Congress gave compliance professionals quite the gift on New Year’s Day: a new whistleblower awards program that will allow compliance officers an easier path to seek such awards yourselves, regardless of whether you raise those misconduct concerns internally.
The awards program is part of the Anti-Money Laundering Act (AMLA), which Congress voted into law on Jan. 1. In many respects, the AMLA awards program (defined in Section 6314 of the law) is like all the other whistleblower awards programs compliance officers have encountered over the years. It allows whistleblowers to apply for awards if their tips lead to enforcement actions and monetary penalties; those awards can be up to 30 percent of the total settlement. Whistleblowers who make tips can also file whistleblower retaliation lawsuits if they believe they’ve been punished for speaking up.
OK, none of that is surprising. Then we get to Section 6314’s definition of whistleblowers:
The term “whistleblower” means any individual who provides, or two or more individuals acting jointly who provide, information relating to a violation of this subchapter … to the employer of the individual or individuals, including as part of the job duties of the individual or individuals, or to the [Treasury] Secretary or the Attorney General.
There’s no exclusion in that paragraph for compliance officers or internal auditors. There’s no sentence directing the Treasury Department to devise further rules implementing the program that could lead to an exclusion for compliance officers or internal auditors.
That’s worth noting because the whistleblower awards program established by the Dodd-Frank Act of 2010 did include language directing the SEC to devise further rules, which is how the SEC program ended up not giving compliance and audit professionals discretion to seek whistleblower awards immediately. You first need to raise concerns internally, because investigating misconduct is part of your job; only if those concerns are ignored can you then go to the SEC.
Read: SEC Makes 2020 A Record Year for Whistleblowers. What Does It Mean for Compliance?
The AMLA program, which offers awards for possible money-laundering violations under the Bank Secrecy Act, doesn’t specify any such restrictions. As the statute reads, anyone can submit a misconduct allegation that they encounter while on the job — including those folks who investigate such allegations as part of their jobs.
Does That Create a Conflict of Interest?
You can see where some people, particularly those in the corporate legal department, would say so. AMLA’s whistleblower program creates a financial incentive for compliance officers to take their misconduct concerns outside the company. That’s dissonant from the idea that compliance officers are supposed to put the company’s ethical conduct first. Cynics would say you’re not putting ethics first if your first action is to call an agent at the Financial Crimes Enforcement Network.
There is, however, another way to view this situation.

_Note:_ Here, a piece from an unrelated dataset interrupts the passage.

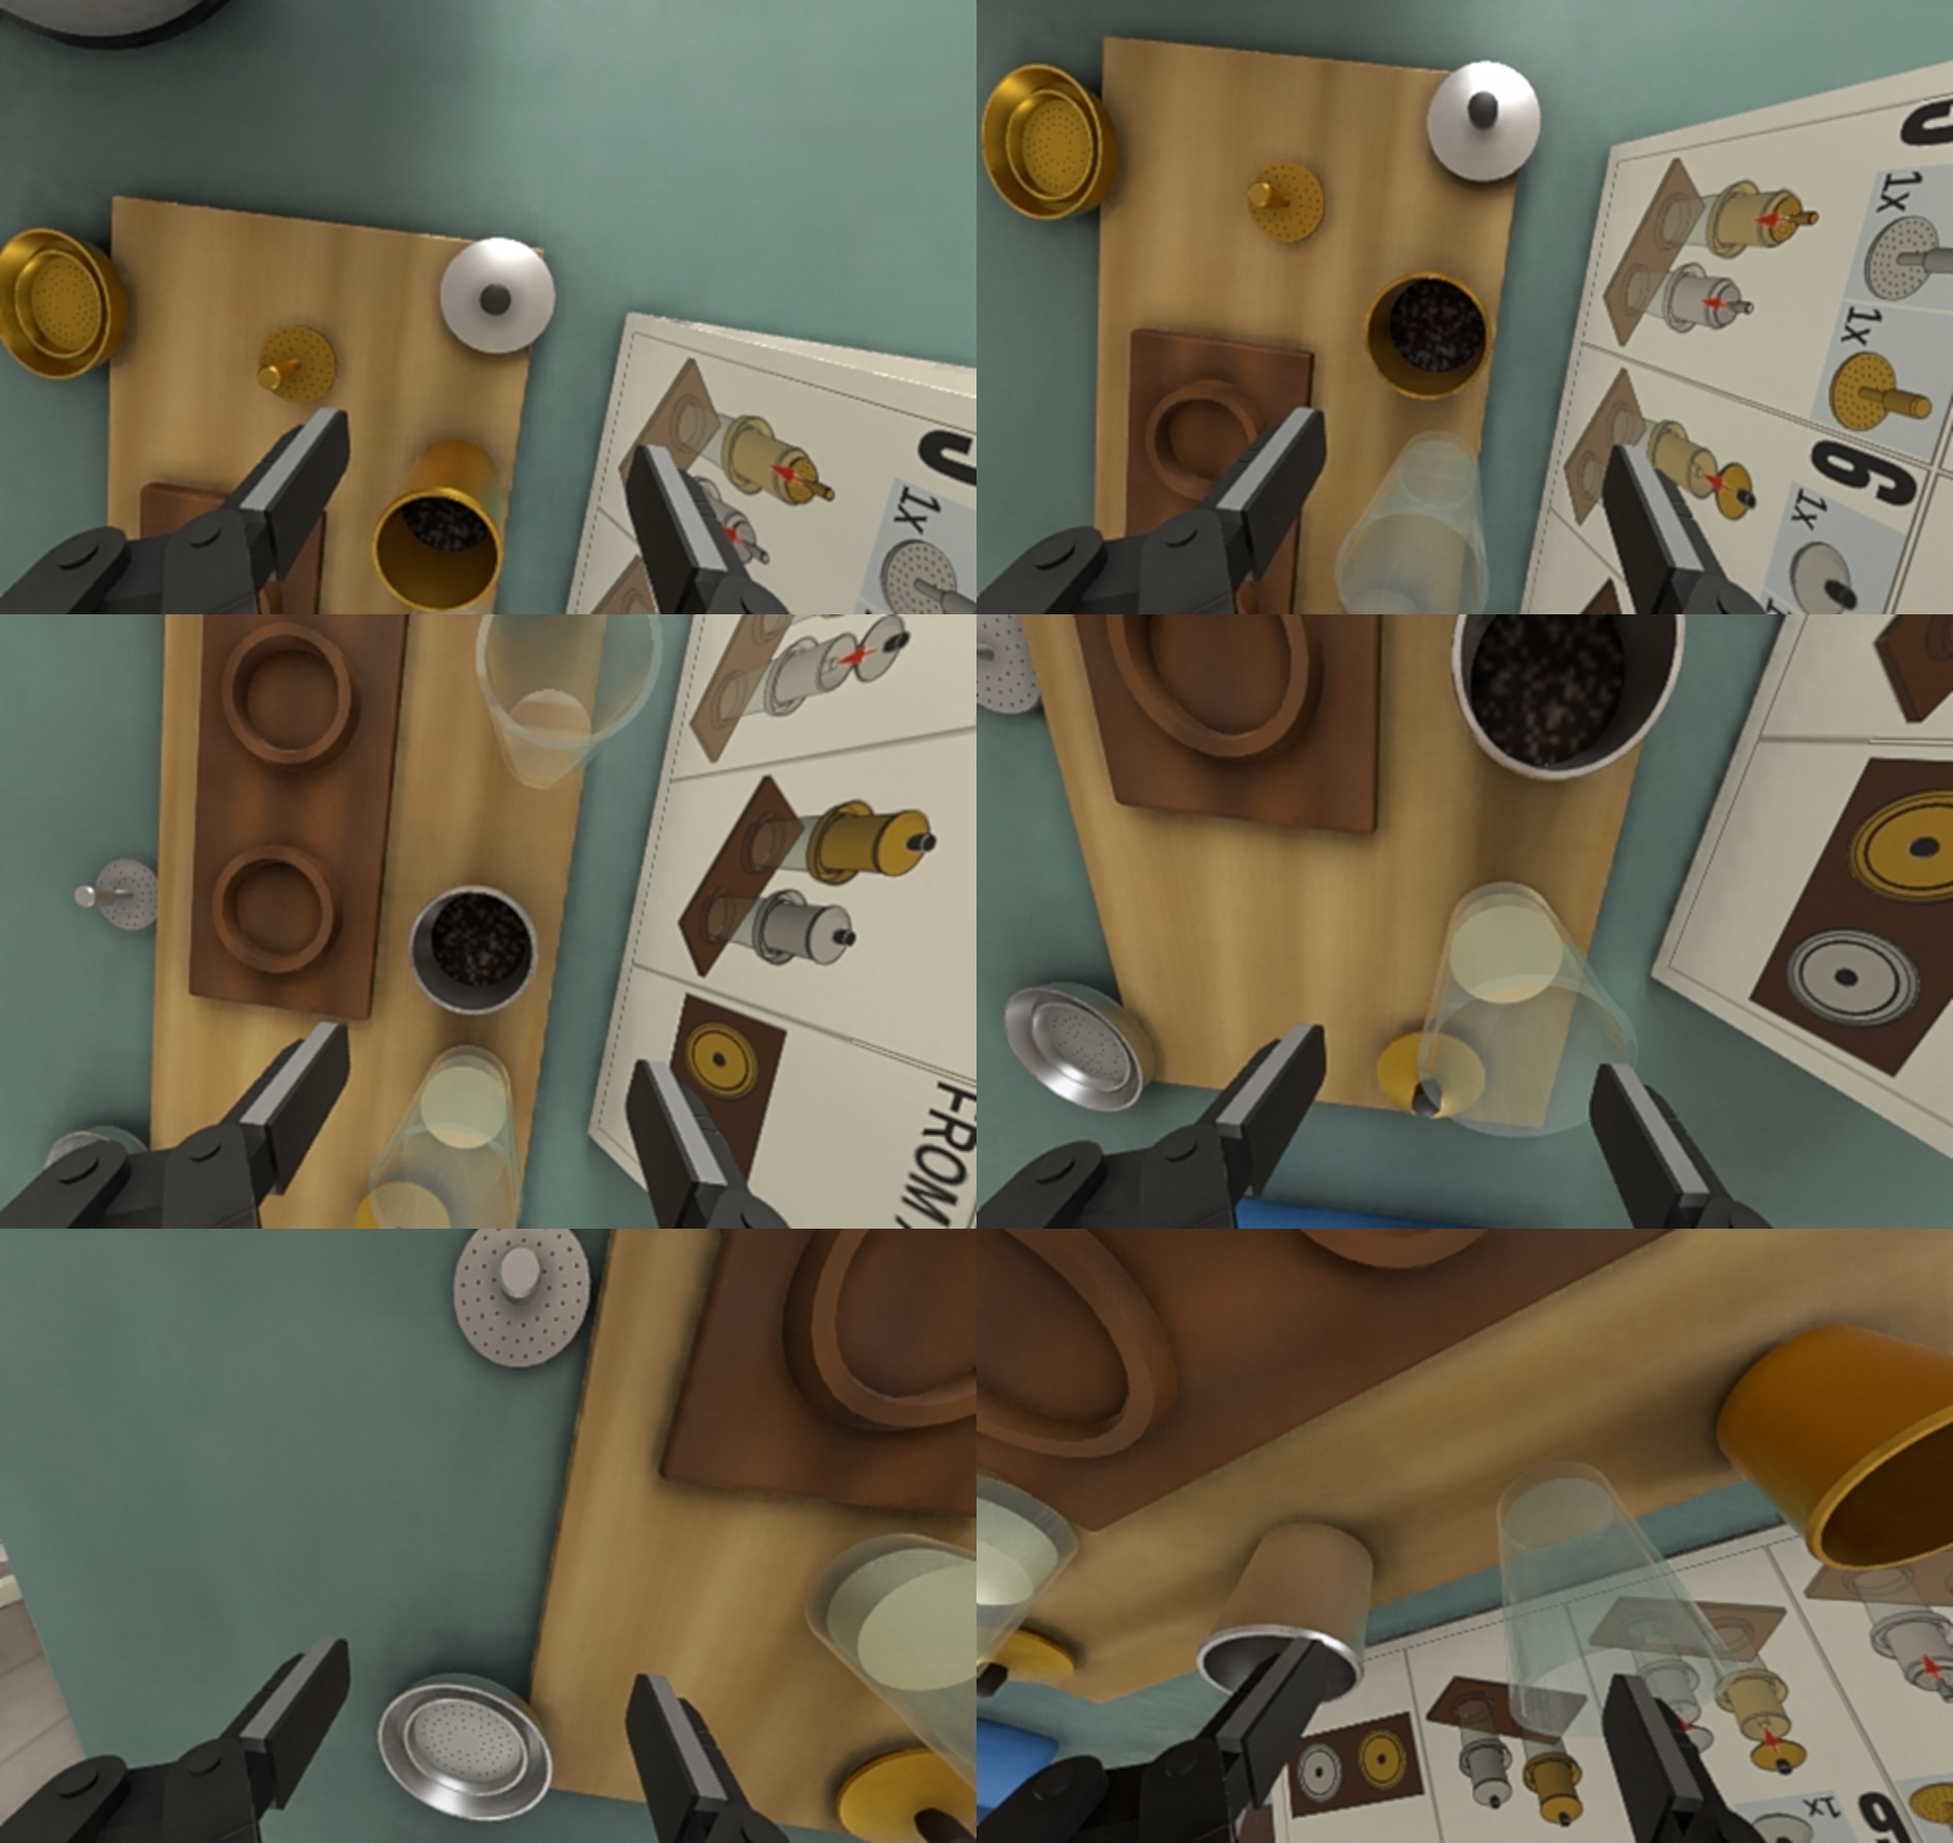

When someone submits a tip to the AMLA whistleblower program, they also gains the ability to claim anti-retaliation protections under the law. That includes the right to file an anti-retaliation lawsuit against the offending company in court.
When compliance officers try to bring misconduct to light internally, yet they can’t quickly or easily shield themselves with some form of anti-retaliation protection — that creates risk, simply for doing your job.
Gaining the ability to claim that protection right away is an important thing for compliance officers. The plain truth is that retaliation against compliance officers happens. It’s a persistent menace. When compliance officers try to bring misconduct to light internally, yet they can’t quickly or easily shield themselves with some form of anti-retaliation protection — that creates risk, simply for doing your job.
On a practical level, it’s also hard to imagine that many compliance officers actually want to seek whistleblower awards. They know that receiving an award is a long, uncertain process, and the money you get might not be all that much. Moreover, compliance officers are employees like everyone else, and research shows that most employees want to speak up and help their companies do the right thing. The most common reason they don’t speak up is because they’re worried about (you guessed it!) — retaliation.
Read: Three Common Mistakes That Hurt Whistleblower Hotline Performance
So if AMLA’s whistleblower awards program gives compliance officers a way to keep those anti-retaliation protections in your back pocket, while you continue with what you really want to do — which is to help the company strengthen its ethical behavior — that’s something to welcome, rather than fear.
One Last Caveat
Aside from the program’s relevance for compliance and internal audit executives, we can’t forget that the whistleblower program is available to everyone else, too. So as always, compliance officers still need to stress to executive management the importance of internal reporting programs and anti-retaliation practices.
More and more often, when management gets a report of misconduct, senior executives won’t know whether the reporter has already told his or her story to regulators. Management won’t know whether that person has already qualified for anti-retaliation protections under the law. If the whistleblower is cooperating with regulators, your company might already have lost the ability to disclose new misconduct voluntarily (because it won’t be new to the regulators) and claim cooperation credit.
So despite the intriguing possibilities in the new AMLA whistleblower program, perhaps business leaders are still where they’ve been all along: looking at the need for stronger internal reporting programs and durable speak-up cultures, because ignoring those things is just asking for trouble.